The calm beaches of Las Gilces, accompanied by good weather and nothing but the sound of the waves, is a good place to rest for a moment… or even to take the whole afternoon off. But you can also continue to Crucita. We recommend the bus that runs along the main road from La Boca. The ride to the main boardwalk takes about fifteen minutes.

On the golden beach, there are two options: pure relaxation or adventure, with everything at hand to fully enjoy them. If you choose the latter, there is a range of water activities to pick from. The most popular one is perhaps “la banana”, an inflatable raft shaped like the fruit, attached to a speedboat.
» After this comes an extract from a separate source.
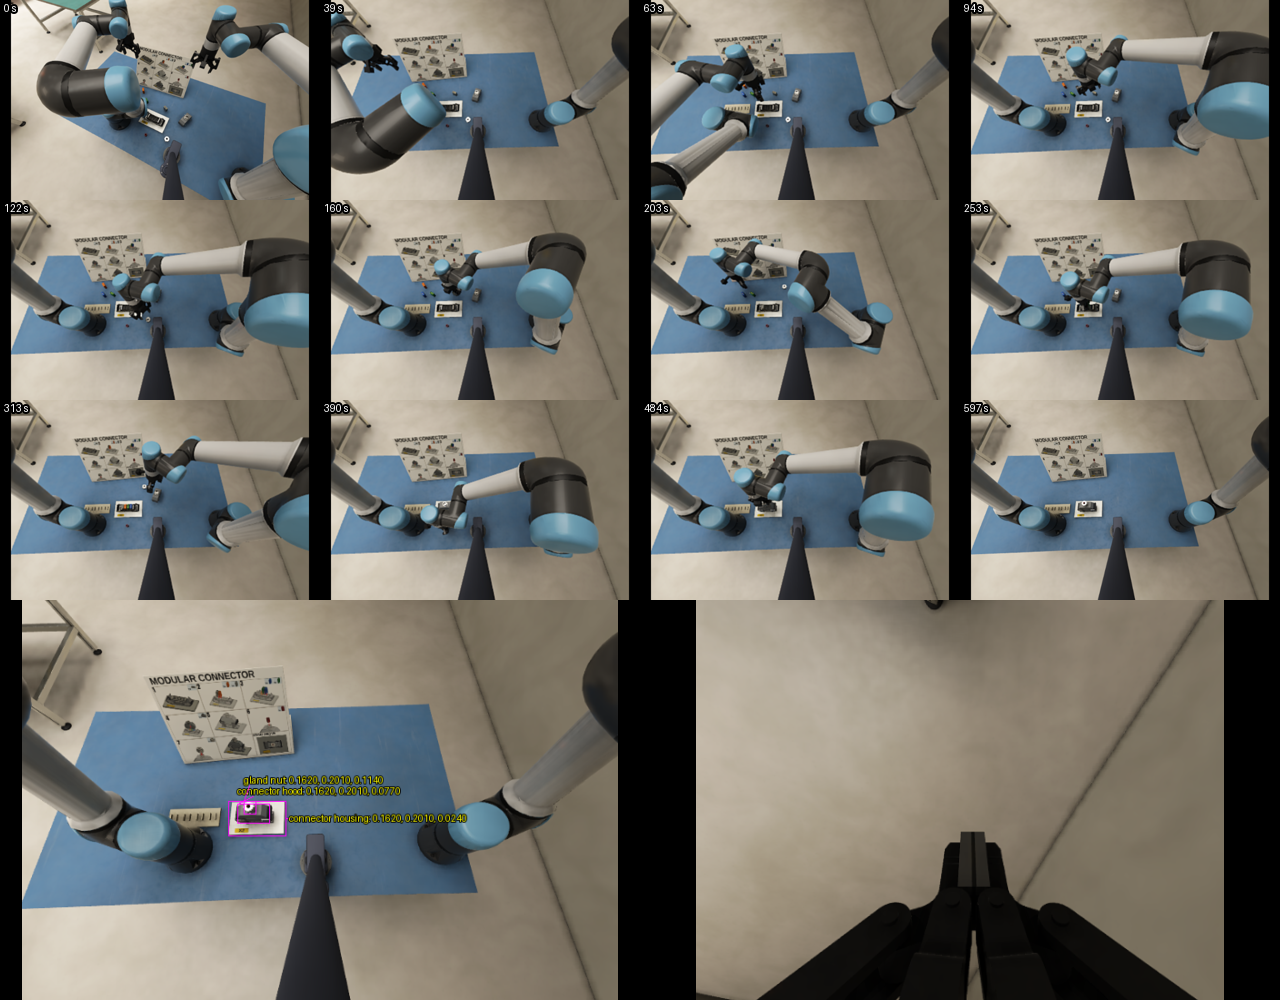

Another favorite one is “la bestia”, a similar concept to la banana but with a circular shape, which creates even bigger waves. Finally, another great activity is parasailing, a kite for one or two people that, unlike the other two options, does not float over the ocean, but rather flies in the air.

To relax, walk along the wide beach and its boardwalk. Enjoy a refreshing slushie or rent a tent to rest on the sand and protect yourself from the sun. Crucita is well known for the colorful tents that paint the landscape with color.

It should go without saying, but here the gastronomy is delicious. From seafood casseroles, ceviches, viches, shrimp rice and seafood of all kinds. A favorite of ours is Rimini Bar, a restaurant where you can taste all these delicacies. Héctor Núñez, the manager, offers the best seasoning for local and international tourists who never cease to be surprised and return to the place during their holidays.

Isabel is another great place to taste Crucita’s cuisine, the famous “El Crucitazo” dish  contains all the seafood available and caught in the surroundings. But you can also go to some of the classics – Las Gaviotas and Alas Delta – where the seafood platters are a hit. Or you may want to venture out and try the fried camotillo (a fish), a specialty at Yolita or Aloha.

To finish off the afternoon, there is no better option than a panoramic view to truly understand why this beach is known as “La Bella” – the beautiful. At the end of the boardwalk you can access La Loma, a restaurant and an airfield. The view from Crucita is wonderful. It can be windy, so we recommend bringing a light coat. With some luck, you will be able to fly and do some paragliding. Flights are available 365 days a year at the times indicated by certified guides. For the locals, this is the perfect spot to fly.

And so, with the horizon as our landscape, the day comes to an end in this Portoviejo beach.